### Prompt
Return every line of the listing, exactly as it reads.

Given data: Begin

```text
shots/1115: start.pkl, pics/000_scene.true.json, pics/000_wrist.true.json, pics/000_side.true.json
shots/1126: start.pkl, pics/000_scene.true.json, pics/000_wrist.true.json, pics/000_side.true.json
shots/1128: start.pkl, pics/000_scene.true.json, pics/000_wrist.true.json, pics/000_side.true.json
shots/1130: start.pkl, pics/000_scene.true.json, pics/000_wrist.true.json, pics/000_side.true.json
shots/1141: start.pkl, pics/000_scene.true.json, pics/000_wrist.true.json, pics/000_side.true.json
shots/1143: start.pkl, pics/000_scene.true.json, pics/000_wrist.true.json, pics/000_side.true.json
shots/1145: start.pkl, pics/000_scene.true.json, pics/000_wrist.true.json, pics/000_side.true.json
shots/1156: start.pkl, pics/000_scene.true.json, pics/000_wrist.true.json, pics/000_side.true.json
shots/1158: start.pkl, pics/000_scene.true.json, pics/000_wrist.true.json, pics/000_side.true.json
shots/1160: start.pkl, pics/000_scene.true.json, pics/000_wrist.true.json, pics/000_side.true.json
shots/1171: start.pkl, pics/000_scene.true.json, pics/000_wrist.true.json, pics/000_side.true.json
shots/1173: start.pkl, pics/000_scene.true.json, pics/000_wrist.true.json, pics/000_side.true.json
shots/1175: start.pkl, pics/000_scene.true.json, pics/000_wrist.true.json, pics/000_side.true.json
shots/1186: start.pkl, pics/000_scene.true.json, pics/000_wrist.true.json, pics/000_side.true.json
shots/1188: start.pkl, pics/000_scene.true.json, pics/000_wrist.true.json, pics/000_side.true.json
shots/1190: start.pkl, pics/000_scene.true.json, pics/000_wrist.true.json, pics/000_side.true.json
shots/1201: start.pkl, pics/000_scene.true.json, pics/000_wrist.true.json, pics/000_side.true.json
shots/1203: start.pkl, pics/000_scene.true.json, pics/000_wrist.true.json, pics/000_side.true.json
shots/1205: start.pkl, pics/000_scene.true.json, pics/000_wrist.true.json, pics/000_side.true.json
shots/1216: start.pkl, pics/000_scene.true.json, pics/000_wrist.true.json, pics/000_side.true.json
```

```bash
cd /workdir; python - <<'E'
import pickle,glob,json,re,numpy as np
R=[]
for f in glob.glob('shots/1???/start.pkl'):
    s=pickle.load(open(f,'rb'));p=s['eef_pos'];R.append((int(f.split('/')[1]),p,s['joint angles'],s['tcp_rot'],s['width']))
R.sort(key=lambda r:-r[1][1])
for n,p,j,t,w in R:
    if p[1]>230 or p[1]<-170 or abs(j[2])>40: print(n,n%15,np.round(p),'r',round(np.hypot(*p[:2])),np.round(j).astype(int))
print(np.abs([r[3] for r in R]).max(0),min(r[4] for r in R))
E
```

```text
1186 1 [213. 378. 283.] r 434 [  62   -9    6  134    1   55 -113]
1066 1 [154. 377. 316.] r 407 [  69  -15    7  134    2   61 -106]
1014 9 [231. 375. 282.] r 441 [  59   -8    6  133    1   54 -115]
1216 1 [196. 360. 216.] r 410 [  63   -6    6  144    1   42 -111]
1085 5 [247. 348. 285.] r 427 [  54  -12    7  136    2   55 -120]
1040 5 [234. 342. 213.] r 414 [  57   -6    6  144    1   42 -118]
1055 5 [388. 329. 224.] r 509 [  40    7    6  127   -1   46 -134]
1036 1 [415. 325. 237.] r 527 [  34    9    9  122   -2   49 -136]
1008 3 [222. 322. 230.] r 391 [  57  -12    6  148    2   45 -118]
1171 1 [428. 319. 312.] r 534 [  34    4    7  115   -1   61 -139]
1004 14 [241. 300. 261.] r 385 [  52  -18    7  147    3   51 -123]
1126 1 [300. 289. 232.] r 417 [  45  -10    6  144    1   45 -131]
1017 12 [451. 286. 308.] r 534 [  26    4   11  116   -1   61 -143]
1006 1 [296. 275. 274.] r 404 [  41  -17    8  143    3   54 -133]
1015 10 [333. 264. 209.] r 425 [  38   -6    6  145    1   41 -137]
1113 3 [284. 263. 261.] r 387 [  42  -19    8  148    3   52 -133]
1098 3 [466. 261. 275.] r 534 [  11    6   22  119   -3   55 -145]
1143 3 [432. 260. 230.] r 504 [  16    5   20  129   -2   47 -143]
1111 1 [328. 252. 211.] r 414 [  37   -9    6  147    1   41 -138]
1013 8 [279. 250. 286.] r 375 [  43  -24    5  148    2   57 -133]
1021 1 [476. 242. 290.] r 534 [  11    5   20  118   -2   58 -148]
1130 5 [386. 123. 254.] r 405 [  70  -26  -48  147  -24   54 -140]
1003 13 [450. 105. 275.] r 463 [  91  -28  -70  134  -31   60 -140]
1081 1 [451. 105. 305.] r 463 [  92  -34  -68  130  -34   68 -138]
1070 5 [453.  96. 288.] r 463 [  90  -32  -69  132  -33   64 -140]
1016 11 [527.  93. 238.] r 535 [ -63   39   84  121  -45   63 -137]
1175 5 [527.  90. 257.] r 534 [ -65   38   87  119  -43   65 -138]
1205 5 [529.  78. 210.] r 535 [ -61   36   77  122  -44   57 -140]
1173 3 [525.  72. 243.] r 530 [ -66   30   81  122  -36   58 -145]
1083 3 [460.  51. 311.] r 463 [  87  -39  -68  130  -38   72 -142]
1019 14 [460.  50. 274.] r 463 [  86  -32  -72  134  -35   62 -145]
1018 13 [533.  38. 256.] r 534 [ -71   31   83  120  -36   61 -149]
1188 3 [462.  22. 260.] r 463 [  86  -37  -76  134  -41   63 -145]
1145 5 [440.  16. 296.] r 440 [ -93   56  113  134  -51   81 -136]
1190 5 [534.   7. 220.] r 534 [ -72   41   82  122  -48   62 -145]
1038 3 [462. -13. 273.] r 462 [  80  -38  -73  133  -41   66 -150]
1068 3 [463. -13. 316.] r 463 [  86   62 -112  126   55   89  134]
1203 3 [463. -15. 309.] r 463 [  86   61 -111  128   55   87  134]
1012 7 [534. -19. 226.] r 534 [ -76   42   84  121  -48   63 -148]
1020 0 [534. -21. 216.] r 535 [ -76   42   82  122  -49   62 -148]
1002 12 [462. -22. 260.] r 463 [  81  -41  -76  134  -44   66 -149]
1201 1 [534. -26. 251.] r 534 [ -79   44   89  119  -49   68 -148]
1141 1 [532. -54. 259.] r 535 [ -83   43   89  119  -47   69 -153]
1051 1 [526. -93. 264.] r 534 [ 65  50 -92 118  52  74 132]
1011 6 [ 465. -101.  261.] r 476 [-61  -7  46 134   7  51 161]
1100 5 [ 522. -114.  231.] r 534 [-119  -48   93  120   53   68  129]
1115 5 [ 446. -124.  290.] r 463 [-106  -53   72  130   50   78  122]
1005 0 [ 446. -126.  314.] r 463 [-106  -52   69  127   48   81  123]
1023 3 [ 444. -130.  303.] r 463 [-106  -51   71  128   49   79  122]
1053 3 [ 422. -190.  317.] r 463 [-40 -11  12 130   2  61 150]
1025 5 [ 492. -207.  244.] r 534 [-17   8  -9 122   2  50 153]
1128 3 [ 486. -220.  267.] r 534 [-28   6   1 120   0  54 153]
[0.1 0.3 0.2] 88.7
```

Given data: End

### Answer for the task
```text
shots/1115: start.pkl, pics/000_scene.true.json, pics/000_wrist.true.json, pics/000_side.true.json
shots/1126: start.pkl, pics/000_scene.true.json, pics/000_wrist.true.json, pics/000_side.true.json
shots/1128: start.pkl, pics/000_scene.true.json, pics/000_wrist.true.json, pics/000_side.true.json
shots/1130: start.pkl, pics/000_scene.true.json, pics/000_wrist.true.json, pics/000_side.true.json
shots/1141: start.pkl, pics/000_scene.true.json, pics/000_wrist.true.json, pics/000_side.true.json
shots/1143: start.pkl, pics/000_scene.true.json, pics/000_wrist.true.json, pics/000_side.true.json
shots/1145: start.pkl, pics/000_scene.true.json, pics/000_wrist.true.json, pics/000_side.true.json
shots/1156: start.pkl, pics/000_scene.true.json, pics/000_wrist.true.json, pics/000_side.true.json
shots/1158: start.pkl, pics/000_scene.true.json, pics/000_wrist.true.json, pics/000_side.true.json
shots/1160: start.pkl, pics/000_scene.true.json, pics/000_wrist.true.json, pics/000_side.true.json
shots/1171: start.pkl, pics/000_scene.true.json, pics/000_wrist.true.json, pics/000_side.true.json
shots/1173: start.pkl, pics/000_scene.true.json, pics/000_wrist.true.json, pics/000_side.true.json
shots/1175: start.pkl, pics/000_scene.true.json, pics/000_wrist.true.json, pics/000_side.true.json
shots/1186: start.pkl, pics/000_scene.true.json, pics/000_wrist.true.json, pics/000_side.true.json
shots/1188: start.pkl, pics/000_scene.true.json, pics/000_wrist.true.json, pics/000_side.true.json
shots/1190: start.pkl, pics/000_scene.true.json, pics/000_wrist.true.json, pics/000_side.true.json
shots/1201: start.pkl, pics/000_scene.true.json, pics/000_wrist.true.json, pics/000_side.true.json
shots/1203: start.pkl, pics/000_scene.true.json, pics/000_wrist.true.json, pics/000_side.true.json
shots/1205: start.pkl, pics/000_scene.true.json, pics/000_wrist.true.json, pics/000_side.true.json
shots/1216: start.pkl, pics/000_scene.true.json, pics/000_wrist.true.json, pics/000_side.true.json
```

```bash
cd /workdir; python - <<'E'
import pickle,glob,json,re,numpy as np
R=[]
for f in glob.glob('shots/1???/start.pkl'):
    s=pickle.load(open(f,'rb'));p=s['eef_pos'];R.append((int(f.split('/')[1]),p,s['joint angles'],s['tcp_rot'],s['width']))
R.sort(key=lambda r:-r[1][1])
for n,p,j,t,w in R:
    if p[1]>230 or p[1]<-170 or abs(j[2])>40: print(n,n%15,np.round(p),'r',round(np.hypot(*p[:2])),np.round(j).astype(int))
print(np.abs([r[3] for r in R]).max(0),min(r[4] for r in R))
E
```

```text
1186 1 [213. 378. 283.] r 434 [  62   -9    6  134    1   55 -113]
1066 1 [154. 377. 316.] r 407 [  69  -15    7  134    2   61 -106]
1014 9 [231. 375. 282.] r 441 [  59   -8    6  133    1   54 -115]
1216 1 [196. 360. 216.] r 410 [  63   -6    6  144    1   42 -111]
1085 5 [247. 348. 285.] r 427 [  54  -12    7  136    2   55 -120]
1040 5 [234. 342. 213.] r 414 [  57   -6    6  144    1   42 -118]
1055 5 [388. 329. 224.] r 509 [  40    7    6  127   -1   46 -134]
1036 1 [415. 325. 237.] r 527 [  34    9    9  122   -2   49 -136]
1008 3 [222. 322. 230.] r 391 [  57  -12    6  148    2   45 -118]
1171 1 [428. 319. 312.] r 534 [  34    4    7  115   -1   61 -139]
1004 14 [241. 300. 261.] r 385 [  52  -18    7  147    3   51 -123]
1126 1 [300. 289. 232.] r 417 [  45  -10    6  144    1   45 -131]
1017 12 [451. 286. 308.] r 534 [  26    4   11  116   -1   61 -143]
1006 1 [296. 275. 274.] r 404 [  41  -17    8  143    3   54 -133]
1015 10 [333. 264. 209.] r 425 [  38   -6    6  145    1   41 -137]
1113 3 [284. 263. 261.] r 387 [  42  -19    8  148    3   52 -133]
1098 3 [466. 261. 275.] r 534 [  11    6   22  119   -3   55 -145]
1143 3 [432. 260. 230.] r 504 [  16    5   20  129   -2   47 -143]
1111 1 [328. 252. 211.] r 414 [  37   -9    6  147    1   41 -138]
1013 8 [279. 250. 286.] r 375 [  43  -24    5  148    2   57 -133]
1021 1 [476. 242. 290.] r 534 [  11    5   20  118   -2   58 -148]
1130 5 [386. 123. 254.] r 405 [  70  -26  -48  147  -24   54 -140]
1003 13 [450. 105. 275.] r 463 [  91  -28  -70  134  -31   60 -140]
1081 1 [451. 105. 305.] r 463 [  92  -34  -68  130  -34   68 -138]
1070 5 [453.  96. 288.] r 463 [  90  -32  -69  132  -33   64 -140]
1016 11 [527.  93. 238.] r 535 [ -63   39   84  121  -45   63 -137]
1175 5 [527.  90. 257.] r 534 [ -65   38   87  119  -43   65 -138]
1205 5 [529.  78. 210.] r 535 [ -61   36   77  122  -44   57 -140]
1173 3 [525.  72. 243.] r 530 [ -66   30   81  122  -36   58 -145]
1083 3 [460.  51. 311.] r 463 [  87  -39  -68  130  -38   72 -142]
1019 14 [460.  50. 274.] r 463 [  86  -32  -72  134  -35   62 -145]
1018 13 [533.  38. 256.] r 534 [ -71   31   83  120  -36   61 -149]
1188 3 [462.  22. 260.] r 463 [  86  -37  -76  134  -41   63 -145]
1145 5 [440.  16. 296.] r 440 [ -93   56  113  134  -51   81 -136]
1190 5 [534.   7. 220.] r 534 [ -72   41   82  122  -48   62 -145]
1038 3 [462. -13. 273.] r 462 [  80  -38  -73  133  -41   66 -150]
1068 3 [463. -13. 316.] r 463 [  86   62 -112  126   55   89  134]
1203 3 [463. -15. 309.] r 463 [  86   61 -111  128   55   87  134]
1012 7 [534. -19. 226.] r 534 [ -76   42   84  121  -48   63 -148]
1020 0 [534. -21. 216.] r 535 [ -76   42   82  122  -49   62 -148]
1002 12 [462. -22. 260.] r 463 [  81  -41  -76  134  -44   66 -149]
1201 1 [534. -26. 251.] r 534 [ -79   44   89  119  -49   68 -148]
1141 1 [532. -54. 259.] r 535 [ -83   43   89  119  -47   69 -153]
1051 1 [526. -93. 264.] r 534 [ 65  50 -92 118  52  74 132]
1011 6 [ 465. -101.  261.] r 476 [-61  -7  46 134   7  51 161]
1100 5 [ 522. -114.  231.] r 534 [-119  -48   93  120   53   68  129]
1115 5 [ 446. -124.  290.] r 463 [-106  -53   72  130   50   78  122]
1005 0 [ 446. -126.  314.] r 463 [-106  -52   69  127   48   81  123]
1023 3 [ 444. -130.  303.] r 463 [-106  -51   71  128   49   79  122]
1053 3 [ 422. -190.  317.] r 463 [-40 -11  12 130   2  61 150]
1025 5 [ 492. -207.  244.] r 534 [-17   8  -9 122   2  50 153]
1128 3 [ 486. -220.  267.] r 534 [-28   6   1 120   0  54 153]
[0.1 0.3 0.2] 88.7
```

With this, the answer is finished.